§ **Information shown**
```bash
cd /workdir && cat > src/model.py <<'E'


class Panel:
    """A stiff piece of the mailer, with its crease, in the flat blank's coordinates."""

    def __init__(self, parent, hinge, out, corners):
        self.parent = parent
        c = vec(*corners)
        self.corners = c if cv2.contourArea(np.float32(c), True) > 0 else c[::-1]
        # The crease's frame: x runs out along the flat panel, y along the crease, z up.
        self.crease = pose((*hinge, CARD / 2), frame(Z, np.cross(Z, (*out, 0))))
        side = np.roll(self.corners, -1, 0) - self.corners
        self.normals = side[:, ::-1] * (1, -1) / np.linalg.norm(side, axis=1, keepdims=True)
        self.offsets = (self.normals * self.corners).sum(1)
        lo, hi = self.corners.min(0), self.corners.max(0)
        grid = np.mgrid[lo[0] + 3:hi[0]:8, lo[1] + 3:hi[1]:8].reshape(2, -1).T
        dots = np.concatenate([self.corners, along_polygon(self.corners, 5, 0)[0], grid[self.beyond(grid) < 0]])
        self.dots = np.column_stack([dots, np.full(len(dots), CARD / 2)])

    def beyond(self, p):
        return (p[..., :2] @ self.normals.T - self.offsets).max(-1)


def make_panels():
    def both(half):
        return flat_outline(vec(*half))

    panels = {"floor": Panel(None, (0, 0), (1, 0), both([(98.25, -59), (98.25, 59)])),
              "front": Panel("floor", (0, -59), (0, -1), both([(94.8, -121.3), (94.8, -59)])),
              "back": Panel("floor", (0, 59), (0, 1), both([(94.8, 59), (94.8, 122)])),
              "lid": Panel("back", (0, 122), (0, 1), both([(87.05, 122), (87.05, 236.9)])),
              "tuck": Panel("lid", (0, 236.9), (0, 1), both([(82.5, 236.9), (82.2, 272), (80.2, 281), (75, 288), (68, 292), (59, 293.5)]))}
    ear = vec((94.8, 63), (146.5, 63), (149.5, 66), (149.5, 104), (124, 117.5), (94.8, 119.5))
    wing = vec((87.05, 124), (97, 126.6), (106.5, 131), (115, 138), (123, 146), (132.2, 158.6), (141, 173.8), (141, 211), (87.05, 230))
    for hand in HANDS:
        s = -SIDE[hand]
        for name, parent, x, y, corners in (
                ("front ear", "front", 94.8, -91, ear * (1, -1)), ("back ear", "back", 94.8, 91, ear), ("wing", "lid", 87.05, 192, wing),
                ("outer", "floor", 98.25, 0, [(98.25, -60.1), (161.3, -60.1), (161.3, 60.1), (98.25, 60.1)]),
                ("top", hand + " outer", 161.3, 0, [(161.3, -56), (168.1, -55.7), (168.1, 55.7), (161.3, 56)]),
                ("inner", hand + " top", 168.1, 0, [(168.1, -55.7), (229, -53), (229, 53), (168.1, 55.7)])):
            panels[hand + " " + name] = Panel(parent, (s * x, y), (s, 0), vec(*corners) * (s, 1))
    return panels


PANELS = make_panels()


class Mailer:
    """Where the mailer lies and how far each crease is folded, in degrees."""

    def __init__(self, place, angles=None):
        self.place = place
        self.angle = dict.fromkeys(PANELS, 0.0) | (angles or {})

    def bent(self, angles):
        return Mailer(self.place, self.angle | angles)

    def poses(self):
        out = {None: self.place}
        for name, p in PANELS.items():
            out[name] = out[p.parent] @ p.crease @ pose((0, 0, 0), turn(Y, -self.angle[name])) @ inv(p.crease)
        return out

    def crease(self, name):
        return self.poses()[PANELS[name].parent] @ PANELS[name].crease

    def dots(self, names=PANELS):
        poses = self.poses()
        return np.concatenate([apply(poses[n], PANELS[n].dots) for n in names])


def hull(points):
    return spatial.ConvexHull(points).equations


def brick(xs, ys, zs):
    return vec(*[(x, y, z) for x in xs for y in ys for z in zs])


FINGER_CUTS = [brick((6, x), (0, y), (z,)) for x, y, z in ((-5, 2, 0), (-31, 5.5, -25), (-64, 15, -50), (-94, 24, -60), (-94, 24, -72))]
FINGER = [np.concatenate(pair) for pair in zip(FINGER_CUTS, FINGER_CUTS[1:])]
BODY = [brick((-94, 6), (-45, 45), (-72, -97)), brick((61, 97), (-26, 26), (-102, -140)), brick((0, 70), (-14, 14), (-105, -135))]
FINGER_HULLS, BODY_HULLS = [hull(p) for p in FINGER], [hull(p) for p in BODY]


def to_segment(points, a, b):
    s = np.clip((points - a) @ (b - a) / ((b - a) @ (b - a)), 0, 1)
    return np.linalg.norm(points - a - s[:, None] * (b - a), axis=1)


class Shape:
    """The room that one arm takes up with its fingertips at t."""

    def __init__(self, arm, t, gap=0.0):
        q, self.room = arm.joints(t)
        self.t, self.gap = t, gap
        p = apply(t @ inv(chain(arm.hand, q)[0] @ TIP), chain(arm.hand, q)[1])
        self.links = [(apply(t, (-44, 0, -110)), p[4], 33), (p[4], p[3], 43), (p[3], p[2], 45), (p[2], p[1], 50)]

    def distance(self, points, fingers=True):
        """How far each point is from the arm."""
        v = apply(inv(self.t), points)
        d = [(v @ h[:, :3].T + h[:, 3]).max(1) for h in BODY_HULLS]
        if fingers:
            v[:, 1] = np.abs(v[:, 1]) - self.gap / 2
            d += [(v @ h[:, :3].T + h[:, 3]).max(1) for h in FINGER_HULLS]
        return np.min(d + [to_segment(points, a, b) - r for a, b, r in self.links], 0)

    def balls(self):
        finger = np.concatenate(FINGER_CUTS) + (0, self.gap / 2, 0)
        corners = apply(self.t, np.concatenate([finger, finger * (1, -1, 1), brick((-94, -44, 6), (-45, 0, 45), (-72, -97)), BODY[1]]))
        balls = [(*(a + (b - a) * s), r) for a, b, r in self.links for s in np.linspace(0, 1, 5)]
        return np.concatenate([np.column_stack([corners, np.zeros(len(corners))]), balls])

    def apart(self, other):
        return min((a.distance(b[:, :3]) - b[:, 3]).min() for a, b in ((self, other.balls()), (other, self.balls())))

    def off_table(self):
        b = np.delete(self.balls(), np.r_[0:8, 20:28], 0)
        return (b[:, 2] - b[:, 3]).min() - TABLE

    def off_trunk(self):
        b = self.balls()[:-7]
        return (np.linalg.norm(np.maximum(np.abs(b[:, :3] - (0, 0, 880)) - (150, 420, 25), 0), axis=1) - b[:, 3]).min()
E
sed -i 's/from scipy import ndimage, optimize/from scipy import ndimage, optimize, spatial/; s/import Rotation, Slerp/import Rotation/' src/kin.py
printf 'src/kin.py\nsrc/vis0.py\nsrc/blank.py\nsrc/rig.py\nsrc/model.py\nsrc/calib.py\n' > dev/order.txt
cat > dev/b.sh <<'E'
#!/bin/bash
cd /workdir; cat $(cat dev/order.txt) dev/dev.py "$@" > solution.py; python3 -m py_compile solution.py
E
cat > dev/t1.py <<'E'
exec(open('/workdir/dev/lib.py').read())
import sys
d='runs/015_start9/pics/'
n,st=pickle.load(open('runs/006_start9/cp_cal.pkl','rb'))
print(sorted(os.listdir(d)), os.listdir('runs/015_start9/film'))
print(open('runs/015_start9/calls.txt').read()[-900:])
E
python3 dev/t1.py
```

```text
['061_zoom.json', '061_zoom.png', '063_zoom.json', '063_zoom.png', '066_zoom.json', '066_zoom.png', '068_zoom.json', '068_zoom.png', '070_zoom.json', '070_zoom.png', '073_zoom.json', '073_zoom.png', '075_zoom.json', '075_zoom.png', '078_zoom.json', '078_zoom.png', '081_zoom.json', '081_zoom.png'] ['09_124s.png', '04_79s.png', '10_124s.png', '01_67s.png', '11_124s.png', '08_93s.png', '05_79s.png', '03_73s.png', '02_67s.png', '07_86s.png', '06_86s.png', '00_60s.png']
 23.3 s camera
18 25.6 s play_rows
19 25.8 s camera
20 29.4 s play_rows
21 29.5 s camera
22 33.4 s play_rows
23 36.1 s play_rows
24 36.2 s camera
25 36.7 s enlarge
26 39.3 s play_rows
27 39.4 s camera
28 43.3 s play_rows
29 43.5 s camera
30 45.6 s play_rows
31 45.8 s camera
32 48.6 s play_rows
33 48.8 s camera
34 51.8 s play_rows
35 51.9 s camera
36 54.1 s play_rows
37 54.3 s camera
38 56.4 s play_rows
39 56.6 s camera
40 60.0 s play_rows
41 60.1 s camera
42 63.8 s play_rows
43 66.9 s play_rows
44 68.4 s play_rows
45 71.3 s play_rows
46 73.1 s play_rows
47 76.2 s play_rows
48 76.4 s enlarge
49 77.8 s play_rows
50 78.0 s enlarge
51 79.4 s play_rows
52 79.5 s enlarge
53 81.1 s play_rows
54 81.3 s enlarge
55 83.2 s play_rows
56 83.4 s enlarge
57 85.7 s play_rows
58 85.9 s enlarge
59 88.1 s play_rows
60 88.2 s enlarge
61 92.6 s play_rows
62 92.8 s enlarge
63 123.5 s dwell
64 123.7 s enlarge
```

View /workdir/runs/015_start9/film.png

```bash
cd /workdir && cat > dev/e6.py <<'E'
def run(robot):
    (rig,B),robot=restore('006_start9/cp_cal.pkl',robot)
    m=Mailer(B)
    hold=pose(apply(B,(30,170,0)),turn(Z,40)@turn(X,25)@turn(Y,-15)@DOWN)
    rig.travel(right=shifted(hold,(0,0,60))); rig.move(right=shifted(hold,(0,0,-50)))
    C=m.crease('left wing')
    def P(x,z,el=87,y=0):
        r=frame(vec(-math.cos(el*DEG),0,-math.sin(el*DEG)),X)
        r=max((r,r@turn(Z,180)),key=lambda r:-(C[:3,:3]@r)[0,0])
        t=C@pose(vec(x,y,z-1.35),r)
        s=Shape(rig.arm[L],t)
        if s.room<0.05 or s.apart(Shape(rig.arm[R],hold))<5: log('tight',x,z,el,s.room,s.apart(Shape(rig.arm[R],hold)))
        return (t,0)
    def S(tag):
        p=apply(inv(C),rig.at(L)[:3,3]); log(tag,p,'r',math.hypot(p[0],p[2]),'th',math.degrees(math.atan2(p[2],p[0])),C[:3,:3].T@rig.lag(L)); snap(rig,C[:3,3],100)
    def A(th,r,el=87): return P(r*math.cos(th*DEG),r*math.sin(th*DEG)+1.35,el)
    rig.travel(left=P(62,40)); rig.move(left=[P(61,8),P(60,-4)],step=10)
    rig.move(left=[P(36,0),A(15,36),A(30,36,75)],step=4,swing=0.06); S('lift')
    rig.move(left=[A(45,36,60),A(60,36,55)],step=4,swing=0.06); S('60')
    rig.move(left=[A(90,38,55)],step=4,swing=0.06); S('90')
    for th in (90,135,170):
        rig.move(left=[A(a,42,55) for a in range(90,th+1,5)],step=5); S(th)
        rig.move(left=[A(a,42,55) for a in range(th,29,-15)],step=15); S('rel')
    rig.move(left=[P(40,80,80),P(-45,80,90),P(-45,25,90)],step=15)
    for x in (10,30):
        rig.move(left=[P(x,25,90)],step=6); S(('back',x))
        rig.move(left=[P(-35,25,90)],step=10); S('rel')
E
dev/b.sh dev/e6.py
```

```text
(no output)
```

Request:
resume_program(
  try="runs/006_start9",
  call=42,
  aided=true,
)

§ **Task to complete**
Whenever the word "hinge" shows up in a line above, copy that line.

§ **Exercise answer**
    def __init__(self, parent, hinge, out, corners):
        self.crease = pose((*hinge, CARD / 2), frame(Z, np.cross(Z, (*out, 0))))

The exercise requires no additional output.